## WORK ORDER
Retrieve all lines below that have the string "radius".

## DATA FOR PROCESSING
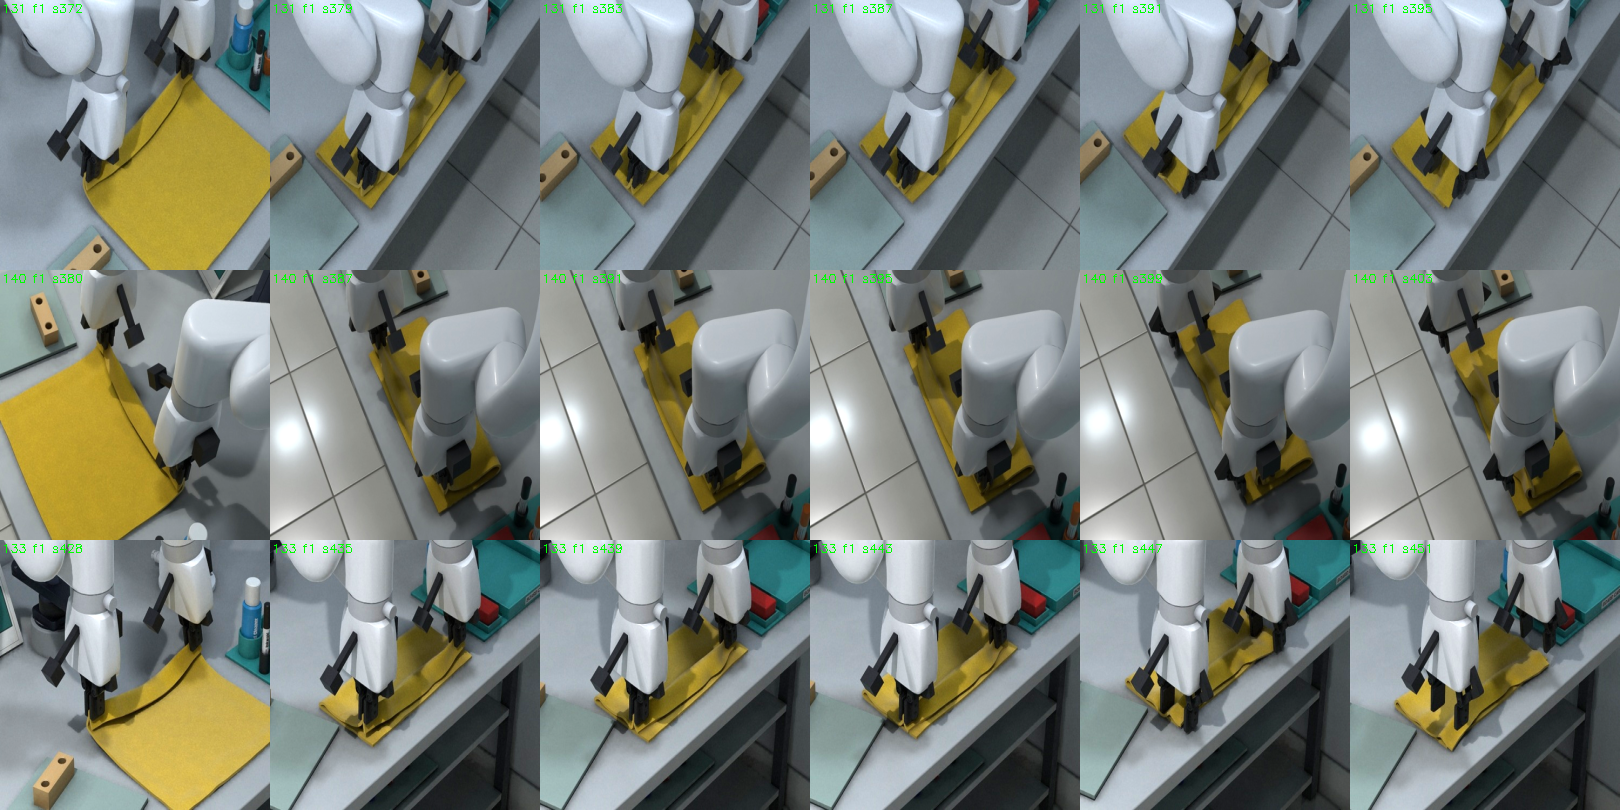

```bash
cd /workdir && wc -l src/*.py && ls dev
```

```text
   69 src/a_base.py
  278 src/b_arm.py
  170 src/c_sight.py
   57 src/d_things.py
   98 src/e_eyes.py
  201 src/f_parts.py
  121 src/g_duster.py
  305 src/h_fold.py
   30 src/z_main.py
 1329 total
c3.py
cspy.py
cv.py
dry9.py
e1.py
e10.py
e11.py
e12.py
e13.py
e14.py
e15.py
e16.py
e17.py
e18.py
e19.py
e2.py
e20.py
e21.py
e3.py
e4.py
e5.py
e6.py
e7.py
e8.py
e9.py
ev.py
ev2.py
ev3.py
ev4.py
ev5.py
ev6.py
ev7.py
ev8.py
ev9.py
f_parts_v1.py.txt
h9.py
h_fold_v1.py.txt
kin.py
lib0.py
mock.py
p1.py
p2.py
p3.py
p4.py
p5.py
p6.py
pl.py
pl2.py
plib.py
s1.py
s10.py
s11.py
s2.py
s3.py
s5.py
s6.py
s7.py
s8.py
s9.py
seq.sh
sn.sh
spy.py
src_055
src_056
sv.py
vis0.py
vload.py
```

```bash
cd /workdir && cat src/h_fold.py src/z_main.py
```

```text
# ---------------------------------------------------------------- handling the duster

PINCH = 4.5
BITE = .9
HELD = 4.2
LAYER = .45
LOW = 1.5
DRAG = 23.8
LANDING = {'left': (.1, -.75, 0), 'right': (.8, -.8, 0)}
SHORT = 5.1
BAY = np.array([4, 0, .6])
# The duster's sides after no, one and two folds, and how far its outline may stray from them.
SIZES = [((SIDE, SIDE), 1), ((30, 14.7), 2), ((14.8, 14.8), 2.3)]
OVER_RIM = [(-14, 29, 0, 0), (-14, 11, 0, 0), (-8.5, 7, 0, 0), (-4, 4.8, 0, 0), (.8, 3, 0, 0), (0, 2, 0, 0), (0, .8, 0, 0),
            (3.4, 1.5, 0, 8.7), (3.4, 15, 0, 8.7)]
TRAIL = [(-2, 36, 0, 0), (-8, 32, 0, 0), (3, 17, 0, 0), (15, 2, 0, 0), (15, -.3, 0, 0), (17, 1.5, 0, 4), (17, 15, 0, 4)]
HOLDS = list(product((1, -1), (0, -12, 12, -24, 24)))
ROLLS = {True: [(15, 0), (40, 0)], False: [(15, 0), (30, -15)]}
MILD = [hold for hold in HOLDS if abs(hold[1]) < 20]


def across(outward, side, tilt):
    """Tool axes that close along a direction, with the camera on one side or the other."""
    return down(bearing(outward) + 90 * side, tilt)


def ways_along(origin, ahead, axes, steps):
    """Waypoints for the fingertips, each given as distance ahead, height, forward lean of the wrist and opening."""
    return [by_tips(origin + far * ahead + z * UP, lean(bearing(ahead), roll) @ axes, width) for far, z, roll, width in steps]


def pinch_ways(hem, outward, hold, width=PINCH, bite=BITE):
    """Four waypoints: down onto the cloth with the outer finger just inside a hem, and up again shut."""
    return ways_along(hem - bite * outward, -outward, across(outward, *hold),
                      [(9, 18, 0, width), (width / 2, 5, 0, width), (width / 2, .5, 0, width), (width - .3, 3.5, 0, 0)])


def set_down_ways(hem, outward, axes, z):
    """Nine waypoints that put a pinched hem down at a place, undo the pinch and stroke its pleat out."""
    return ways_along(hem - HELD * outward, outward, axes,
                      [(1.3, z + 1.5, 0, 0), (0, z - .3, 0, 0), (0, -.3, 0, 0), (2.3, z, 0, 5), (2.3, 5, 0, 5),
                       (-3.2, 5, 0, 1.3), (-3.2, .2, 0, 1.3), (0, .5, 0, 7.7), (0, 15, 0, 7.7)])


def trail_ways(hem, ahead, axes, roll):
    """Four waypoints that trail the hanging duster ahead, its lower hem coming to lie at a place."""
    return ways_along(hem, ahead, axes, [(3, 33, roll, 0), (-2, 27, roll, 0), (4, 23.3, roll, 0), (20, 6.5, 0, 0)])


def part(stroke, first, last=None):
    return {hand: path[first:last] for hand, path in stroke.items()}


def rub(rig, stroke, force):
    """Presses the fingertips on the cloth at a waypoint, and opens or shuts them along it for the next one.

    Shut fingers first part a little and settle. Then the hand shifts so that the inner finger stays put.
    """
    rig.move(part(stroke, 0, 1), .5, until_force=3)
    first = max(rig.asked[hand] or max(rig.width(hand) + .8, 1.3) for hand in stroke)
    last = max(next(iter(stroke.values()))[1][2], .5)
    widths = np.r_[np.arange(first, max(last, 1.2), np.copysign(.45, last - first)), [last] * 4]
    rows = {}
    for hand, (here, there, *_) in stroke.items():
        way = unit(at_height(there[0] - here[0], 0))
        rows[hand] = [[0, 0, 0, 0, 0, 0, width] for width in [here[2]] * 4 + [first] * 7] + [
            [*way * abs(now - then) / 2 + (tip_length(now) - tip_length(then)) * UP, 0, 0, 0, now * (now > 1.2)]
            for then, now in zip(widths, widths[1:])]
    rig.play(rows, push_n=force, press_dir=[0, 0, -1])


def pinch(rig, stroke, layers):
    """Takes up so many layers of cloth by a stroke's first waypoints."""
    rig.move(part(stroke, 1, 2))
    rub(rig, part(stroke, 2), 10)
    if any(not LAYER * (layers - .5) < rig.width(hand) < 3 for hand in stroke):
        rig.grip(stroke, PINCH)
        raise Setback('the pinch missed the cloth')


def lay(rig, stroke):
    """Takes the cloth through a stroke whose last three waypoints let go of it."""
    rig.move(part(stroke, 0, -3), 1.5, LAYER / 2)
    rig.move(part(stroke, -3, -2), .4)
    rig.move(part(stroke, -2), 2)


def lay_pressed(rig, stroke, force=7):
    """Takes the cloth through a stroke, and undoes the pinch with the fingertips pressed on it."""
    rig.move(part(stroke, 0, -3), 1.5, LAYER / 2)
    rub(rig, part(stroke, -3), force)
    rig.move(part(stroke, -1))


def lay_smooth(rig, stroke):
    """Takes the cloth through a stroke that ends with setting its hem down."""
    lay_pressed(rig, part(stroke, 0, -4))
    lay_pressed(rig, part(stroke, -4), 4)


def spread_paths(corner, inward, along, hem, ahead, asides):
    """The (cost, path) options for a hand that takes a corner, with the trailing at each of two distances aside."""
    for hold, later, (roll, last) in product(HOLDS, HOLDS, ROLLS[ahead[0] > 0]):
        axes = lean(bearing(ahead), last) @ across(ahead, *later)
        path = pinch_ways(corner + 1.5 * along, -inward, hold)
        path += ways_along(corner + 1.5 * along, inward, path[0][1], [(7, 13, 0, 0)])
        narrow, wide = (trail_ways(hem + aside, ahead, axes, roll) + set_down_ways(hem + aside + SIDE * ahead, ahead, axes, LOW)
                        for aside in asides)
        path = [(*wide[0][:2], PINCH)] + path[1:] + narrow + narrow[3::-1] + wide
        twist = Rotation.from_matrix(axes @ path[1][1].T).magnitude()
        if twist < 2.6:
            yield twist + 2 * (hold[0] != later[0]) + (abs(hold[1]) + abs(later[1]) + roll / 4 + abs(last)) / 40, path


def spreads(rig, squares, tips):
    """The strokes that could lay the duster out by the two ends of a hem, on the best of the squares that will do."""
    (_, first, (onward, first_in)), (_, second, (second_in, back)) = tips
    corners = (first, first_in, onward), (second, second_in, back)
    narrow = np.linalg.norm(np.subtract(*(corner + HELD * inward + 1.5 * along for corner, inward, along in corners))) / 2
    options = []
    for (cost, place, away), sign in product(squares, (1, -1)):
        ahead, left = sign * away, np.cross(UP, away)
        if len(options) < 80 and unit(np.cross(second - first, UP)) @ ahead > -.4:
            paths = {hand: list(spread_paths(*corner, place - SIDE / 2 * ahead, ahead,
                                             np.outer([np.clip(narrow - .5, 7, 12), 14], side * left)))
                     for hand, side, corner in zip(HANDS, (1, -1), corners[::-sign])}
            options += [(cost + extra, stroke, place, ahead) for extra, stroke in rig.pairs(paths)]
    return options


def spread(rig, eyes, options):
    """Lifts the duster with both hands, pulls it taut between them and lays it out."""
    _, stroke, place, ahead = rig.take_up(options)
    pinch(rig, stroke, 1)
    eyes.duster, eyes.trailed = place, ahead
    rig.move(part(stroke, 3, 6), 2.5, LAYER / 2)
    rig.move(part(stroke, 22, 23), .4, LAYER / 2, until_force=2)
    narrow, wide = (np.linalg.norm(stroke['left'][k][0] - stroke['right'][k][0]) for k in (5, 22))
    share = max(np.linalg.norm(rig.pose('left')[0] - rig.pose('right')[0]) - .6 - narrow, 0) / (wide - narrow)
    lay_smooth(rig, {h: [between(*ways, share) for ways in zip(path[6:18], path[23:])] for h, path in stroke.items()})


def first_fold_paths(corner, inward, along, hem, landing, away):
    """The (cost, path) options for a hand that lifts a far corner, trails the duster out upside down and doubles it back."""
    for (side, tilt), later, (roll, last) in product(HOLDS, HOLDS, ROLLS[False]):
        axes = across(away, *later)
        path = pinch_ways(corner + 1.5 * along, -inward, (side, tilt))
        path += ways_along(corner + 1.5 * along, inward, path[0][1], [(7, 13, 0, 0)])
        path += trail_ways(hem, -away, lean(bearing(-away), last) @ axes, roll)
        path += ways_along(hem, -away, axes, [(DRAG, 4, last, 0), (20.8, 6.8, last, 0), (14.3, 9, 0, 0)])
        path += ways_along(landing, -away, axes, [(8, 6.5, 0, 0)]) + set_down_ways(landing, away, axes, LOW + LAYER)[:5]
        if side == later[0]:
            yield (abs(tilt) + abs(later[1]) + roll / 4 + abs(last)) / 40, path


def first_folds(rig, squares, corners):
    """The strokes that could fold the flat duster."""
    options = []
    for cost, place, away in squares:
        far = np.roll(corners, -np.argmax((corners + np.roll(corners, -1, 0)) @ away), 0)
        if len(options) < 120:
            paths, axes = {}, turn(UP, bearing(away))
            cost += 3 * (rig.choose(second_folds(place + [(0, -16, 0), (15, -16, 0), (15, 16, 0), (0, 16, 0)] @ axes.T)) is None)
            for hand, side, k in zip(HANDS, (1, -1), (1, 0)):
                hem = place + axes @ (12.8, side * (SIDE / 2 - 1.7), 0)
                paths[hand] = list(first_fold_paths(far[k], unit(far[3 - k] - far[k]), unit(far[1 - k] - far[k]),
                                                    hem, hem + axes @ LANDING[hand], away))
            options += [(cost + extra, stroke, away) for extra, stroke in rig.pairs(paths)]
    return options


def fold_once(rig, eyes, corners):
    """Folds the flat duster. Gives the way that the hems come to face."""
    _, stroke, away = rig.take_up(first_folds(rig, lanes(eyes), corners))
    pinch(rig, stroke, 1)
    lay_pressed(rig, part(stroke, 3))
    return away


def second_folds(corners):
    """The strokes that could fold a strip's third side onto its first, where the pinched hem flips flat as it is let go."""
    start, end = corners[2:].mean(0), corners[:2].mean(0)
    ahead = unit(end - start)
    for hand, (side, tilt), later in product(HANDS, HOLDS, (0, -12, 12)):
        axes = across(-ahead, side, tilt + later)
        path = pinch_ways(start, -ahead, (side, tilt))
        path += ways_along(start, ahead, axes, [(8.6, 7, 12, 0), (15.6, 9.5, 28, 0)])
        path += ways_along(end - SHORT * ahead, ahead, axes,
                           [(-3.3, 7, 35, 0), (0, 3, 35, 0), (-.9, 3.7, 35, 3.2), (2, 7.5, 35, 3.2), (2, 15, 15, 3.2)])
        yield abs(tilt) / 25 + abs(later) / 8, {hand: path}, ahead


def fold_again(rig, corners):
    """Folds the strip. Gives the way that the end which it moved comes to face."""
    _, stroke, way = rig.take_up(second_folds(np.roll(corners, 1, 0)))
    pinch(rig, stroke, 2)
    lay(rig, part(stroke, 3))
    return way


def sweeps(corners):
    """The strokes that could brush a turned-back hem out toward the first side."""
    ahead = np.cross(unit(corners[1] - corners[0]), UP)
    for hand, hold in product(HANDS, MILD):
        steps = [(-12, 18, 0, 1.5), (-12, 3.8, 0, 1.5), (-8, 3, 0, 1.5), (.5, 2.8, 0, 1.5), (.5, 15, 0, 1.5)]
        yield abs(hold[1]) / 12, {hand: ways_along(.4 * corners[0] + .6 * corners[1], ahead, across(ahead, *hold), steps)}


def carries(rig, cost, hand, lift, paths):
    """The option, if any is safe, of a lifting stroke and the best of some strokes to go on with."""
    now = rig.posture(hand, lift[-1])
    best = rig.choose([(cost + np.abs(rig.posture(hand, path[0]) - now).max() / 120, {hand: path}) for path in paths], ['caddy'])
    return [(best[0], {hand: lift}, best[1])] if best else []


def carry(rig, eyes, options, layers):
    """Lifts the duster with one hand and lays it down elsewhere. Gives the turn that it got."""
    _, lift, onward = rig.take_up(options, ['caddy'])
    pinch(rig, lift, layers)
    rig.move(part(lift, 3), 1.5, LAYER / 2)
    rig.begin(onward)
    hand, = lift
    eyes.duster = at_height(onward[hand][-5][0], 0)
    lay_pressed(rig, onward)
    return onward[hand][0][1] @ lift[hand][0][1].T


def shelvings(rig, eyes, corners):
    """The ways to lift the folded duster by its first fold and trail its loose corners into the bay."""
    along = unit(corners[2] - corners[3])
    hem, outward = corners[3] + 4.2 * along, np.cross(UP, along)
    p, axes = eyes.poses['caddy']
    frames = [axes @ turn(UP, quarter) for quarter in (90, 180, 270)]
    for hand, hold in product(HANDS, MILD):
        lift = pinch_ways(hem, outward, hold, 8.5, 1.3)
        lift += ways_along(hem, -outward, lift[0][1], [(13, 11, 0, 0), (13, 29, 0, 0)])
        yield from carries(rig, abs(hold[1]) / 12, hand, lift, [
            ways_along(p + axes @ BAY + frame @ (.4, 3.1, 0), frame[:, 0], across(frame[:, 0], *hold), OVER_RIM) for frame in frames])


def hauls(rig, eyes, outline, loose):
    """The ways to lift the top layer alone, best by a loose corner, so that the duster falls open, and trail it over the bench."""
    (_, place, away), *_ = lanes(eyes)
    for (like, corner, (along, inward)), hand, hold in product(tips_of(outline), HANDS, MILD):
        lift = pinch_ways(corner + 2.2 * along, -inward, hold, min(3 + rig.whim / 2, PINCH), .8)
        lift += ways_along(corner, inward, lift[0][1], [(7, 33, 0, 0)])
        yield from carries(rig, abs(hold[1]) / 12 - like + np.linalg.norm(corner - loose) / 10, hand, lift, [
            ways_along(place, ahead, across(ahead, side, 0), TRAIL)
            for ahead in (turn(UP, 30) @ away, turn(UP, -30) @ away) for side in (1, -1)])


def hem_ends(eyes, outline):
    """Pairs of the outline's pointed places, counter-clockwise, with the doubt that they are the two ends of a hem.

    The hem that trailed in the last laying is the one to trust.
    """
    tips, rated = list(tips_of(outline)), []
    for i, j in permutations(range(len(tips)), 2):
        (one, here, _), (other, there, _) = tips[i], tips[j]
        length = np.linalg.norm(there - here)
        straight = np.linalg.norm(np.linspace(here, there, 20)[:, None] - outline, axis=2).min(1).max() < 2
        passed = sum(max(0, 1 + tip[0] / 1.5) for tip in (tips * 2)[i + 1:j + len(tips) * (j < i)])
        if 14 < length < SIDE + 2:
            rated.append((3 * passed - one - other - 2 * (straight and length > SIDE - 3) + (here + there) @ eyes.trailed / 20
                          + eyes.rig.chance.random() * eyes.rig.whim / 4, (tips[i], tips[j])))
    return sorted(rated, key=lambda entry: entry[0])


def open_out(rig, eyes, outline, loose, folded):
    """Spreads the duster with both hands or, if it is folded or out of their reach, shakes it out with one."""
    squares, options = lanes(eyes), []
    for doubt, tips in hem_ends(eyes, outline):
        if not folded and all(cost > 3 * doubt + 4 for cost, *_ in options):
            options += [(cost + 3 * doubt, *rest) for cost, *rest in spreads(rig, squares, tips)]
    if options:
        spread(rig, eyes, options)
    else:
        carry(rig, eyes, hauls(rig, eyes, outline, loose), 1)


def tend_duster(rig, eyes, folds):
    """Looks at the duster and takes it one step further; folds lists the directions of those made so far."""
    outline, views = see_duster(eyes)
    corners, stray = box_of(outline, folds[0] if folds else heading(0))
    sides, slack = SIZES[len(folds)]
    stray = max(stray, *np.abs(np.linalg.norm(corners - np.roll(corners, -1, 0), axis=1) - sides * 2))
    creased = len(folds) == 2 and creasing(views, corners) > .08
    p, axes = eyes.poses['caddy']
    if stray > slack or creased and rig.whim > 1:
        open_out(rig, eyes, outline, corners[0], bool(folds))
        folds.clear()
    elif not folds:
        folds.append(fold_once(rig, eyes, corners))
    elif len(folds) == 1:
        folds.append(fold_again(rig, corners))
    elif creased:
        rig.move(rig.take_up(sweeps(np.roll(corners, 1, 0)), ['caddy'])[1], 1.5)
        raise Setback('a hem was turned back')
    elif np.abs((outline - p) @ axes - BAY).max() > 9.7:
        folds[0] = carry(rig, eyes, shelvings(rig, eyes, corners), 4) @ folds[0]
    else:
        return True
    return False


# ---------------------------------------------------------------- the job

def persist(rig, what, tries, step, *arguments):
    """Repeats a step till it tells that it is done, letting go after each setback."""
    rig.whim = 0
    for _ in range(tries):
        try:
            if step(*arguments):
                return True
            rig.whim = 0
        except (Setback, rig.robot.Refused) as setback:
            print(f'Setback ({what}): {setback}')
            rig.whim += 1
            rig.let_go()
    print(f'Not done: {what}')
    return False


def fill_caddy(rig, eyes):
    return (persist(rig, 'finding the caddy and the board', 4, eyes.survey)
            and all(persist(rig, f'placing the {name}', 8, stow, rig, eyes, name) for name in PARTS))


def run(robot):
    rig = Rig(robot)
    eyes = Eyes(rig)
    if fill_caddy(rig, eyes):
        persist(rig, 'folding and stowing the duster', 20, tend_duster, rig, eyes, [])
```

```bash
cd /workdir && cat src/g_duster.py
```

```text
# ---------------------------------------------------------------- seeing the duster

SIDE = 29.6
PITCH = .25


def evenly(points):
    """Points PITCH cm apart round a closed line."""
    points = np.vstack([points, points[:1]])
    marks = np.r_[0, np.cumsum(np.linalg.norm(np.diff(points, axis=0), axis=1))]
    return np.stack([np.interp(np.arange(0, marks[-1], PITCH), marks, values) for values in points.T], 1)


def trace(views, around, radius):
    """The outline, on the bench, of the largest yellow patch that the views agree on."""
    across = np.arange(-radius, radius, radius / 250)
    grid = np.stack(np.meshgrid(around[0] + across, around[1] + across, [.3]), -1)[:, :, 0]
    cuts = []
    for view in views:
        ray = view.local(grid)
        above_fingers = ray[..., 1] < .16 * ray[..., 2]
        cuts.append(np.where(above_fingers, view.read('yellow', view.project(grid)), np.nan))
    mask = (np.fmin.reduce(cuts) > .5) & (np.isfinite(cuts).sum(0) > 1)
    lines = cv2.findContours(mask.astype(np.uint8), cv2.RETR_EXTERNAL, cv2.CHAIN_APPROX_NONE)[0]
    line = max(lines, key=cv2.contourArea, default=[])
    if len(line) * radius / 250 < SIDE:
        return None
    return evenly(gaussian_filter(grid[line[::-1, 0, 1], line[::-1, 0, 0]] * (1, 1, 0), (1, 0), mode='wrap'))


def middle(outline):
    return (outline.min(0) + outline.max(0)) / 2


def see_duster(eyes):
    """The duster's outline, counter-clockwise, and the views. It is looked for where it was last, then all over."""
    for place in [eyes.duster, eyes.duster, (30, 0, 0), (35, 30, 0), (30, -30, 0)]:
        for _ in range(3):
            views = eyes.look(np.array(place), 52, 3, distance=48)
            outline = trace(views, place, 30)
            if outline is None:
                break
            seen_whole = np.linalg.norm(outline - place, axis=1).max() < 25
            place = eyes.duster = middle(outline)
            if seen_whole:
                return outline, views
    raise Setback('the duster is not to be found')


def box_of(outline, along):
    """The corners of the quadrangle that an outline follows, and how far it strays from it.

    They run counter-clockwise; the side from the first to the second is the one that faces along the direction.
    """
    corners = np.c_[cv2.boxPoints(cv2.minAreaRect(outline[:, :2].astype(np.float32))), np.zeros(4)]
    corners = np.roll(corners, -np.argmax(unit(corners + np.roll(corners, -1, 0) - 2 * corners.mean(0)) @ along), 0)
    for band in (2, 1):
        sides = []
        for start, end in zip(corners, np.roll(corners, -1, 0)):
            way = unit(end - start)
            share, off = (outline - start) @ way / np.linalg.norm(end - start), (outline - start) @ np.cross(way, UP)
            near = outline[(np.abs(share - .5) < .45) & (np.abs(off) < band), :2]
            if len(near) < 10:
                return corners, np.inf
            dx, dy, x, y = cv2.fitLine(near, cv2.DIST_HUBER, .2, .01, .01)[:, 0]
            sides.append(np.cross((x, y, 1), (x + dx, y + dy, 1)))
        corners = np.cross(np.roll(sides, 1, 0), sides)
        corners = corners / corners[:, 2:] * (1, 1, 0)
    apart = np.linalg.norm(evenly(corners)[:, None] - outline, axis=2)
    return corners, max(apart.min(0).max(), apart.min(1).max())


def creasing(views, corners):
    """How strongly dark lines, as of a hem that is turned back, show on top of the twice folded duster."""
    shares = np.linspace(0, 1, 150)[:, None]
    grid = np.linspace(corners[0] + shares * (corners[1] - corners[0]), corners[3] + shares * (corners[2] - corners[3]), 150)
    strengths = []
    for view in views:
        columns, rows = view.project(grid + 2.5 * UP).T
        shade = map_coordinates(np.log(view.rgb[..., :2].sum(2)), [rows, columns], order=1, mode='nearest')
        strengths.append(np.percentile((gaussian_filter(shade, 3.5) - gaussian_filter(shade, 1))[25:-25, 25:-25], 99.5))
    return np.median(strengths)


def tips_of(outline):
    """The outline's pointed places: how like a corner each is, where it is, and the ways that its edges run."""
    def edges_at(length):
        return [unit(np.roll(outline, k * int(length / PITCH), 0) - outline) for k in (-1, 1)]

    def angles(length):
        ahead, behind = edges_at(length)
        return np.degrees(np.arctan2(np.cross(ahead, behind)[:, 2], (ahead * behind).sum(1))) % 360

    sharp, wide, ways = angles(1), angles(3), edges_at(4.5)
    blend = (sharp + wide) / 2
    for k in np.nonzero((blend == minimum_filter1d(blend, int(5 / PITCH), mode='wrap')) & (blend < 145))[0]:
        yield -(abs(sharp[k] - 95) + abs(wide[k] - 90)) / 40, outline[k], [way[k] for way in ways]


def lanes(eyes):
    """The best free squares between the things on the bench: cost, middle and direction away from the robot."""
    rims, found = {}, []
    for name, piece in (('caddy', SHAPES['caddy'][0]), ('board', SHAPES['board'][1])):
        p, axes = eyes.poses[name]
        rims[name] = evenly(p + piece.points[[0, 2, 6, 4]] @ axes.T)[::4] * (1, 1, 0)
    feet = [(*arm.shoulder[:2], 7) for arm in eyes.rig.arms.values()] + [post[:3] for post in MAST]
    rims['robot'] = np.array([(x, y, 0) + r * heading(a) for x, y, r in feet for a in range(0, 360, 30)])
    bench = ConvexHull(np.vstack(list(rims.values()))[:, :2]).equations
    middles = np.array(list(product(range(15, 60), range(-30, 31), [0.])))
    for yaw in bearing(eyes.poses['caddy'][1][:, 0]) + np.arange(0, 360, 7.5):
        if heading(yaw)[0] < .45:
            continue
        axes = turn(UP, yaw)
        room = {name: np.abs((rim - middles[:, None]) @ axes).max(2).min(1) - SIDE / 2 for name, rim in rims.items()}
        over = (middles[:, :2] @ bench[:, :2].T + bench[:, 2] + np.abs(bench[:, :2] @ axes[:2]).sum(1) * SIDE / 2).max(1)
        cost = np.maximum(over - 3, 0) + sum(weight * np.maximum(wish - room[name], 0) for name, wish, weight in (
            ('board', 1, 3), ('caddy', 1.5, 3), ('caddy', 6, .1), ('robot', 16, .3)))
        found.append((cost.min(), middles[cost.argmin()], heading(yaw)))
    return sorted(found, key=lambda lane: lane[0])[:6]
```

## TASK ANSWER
def trace(views, around, radius):
    across = np.arange(-radius, radius, radius / 250)
    if len(line) * radius / 250 < SIDE:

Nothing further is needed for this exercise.